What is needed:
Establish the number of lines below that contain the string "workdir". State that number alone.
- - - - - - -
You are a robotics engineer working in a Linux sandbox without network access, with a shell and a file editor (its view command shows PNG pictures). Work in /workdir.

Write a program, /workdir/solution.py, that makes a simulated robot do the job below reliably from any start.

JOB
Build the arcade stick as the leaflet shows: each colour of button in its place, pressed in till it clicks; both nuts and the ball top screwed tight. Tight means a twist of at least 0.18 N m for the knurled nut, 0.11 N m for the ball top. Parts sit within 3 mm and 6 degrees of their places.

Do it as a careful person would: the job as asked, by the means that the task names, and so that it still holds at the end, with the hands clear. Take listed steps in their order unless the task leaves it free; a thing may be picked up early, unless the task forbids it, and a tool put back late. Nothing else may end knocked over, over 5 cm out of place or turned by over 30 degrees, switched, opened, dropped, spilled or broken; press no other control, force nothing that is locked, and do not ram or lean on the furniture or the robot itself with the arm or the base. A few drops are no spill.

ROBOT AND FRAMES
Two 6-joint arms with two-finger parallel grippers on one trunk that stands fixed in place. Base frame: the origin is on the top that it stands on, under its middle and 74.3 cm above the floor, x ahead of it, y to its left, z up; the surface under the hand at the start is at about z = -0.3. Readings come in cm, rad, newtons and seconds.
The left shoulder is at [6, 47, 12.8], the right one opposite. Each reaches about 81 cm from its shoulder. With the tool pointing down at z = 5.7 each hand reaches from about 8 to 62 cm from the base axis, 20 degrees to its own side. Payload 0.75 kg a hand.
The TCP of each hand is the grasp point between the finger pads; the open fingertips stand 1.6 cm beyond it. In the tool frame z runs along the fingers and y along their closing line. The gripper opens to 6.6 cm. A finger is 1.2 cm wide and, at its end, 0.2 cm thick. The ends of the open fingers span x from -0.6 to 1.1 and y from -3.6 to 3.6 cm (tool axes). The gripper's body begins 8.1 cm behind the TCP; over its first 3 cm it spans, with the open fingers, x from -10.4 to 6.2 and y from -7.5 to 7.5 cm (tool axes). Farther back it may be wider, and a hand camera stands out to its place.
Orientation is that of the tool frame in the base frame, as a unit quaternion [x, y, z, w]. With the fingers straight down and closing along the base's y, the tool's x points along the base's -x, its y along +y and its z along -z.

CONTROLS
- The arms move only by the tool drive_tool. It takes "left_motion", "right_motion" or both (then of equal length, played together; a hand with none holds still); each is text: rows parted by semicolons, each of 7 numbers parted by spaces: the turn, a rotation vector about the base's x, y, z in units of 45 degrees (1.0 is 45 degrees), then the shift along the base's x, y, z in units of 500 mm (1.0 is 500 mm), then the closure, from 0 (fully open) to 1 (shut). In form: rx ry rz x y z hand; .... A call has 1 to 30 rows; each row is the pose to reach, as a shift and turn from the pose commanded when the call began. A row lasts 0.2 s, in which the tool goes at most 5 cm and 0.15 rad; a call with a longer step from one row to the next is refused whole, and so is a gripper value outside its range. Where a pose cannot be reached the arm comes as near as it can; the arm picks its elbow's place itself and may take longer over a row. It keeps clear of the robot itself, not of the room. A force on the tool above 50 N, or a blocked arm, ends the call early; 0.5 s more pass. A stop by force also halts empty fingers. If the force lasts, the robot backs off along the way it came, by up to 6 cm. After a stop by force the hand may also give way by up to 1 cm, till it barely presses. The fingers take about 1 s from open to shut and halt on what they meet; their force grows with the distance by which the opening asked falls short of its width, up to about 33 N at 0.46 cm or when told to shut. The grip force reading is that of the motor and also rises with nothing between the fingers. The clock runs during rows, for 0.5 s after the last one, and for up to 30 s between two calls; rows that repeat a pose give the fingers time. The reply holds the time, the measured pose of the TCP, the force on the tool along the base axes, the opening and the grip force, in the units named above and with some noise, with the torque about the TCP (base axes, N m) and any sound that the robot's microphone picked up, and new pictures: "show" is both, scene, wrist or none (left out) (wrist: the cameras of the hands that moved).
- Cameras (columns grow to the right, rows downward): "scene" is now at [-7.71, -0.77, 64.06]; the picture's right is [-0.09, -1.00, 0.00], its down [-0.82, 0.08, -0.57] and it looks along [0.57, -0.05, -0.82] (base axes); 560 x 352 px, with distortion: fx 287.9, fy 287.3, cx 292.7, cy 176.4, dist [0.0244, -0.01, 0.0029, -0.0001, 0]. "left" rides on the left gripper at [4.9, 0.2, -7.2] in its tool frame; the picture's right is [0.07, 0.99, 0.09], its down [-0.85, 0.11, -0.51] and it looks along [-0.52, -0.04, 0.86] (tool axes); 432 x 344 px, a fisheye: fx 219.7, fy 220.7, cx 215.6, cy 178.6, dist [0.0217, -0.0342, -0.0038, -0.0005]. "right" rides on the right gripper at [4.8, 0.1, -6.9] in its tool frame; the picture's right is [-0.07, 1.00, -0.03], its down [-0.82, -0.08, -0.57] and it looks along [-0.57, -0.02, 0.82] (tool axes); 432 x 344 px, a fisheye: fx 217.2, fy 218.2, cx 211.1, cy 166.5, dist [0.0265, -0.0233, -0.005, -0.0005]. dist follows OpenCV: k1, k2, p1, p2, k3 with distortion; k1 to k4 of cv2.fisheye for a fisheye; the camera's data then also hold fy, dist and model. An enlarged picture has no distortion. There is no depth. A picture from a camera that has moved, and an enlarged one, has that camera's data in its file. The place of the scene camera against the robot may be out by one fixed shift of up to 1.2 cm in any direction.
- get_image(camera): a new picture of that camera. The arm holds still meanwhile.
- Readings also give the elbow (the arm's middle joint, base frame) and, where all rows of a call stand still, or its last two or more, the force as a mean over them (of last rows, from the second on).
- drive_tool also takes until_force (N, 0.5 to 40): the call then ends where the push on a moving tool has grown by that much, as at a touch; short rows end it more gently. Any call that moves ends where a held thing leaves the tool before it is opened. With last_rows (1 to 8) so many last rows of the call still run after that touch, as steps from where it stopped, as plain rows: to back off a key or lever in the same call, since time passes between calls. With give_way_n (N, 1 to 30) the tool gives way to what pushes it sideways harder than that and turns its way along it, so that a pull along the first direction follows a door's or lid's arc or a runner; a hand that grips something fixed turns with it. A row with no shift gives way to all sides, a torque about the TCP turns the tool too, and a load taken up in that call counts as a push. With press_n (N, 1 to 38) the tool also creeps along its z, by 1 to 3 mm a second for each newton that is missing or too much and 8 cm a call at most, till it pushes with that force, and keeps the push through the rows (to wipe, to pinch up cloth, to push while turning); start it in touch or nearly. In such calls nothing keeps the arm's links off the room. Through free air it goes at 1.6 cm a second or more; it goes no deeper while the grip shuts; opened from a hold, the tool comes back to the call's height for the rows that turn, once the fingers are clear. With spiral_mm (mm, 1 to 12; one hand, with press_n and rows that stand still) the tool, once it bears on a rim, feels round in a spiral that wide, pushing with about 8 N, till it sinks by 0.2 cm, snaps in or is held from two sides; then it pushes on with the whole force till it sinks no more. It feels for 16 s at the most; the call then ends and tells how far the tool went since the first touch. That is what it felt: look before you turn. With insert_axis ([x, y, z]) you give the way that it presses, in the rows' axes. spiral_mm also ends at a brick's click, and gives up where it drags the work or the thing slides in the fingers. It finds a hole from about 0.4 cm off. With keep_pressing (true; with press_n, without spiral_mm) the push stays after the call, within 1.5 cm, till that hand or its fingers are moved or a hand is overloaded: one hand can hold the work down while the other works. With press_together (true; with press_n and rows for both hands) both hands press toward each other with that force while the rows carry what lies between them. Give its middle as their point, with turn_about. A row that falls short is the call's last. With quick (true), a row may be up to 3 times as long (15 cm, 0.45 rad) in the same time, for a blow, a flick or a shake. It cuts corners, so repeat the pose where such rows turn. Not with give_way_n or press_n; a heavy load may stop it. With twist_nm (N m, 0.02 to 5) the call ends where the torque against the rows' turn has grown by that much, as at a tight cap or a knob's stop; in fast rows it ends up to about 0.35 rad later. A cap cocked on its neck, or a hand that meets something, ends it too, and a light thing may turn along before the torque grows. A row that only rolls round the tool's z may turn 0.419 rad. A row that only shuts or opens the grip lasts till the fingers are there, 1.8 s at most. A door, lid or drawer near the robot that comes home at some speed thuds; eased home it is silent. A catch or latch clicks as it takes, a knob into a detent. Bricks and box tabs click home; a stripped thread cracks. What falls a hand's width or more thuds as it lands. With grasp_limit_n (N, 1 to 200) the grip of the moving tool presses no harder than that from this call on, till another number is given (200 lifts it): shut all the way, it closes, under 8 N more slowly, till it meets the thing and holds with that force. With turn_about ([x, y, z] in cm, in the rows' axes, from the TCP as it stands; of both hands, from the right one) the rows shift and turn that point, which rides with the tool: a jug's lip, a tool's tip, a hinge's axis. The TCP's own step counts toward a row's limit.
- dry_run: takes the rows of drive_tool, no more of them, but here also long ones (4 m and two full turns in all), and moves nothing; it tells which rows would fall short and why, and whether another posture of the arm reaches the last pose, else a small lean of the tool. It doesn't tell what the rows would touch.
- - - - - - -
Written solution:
2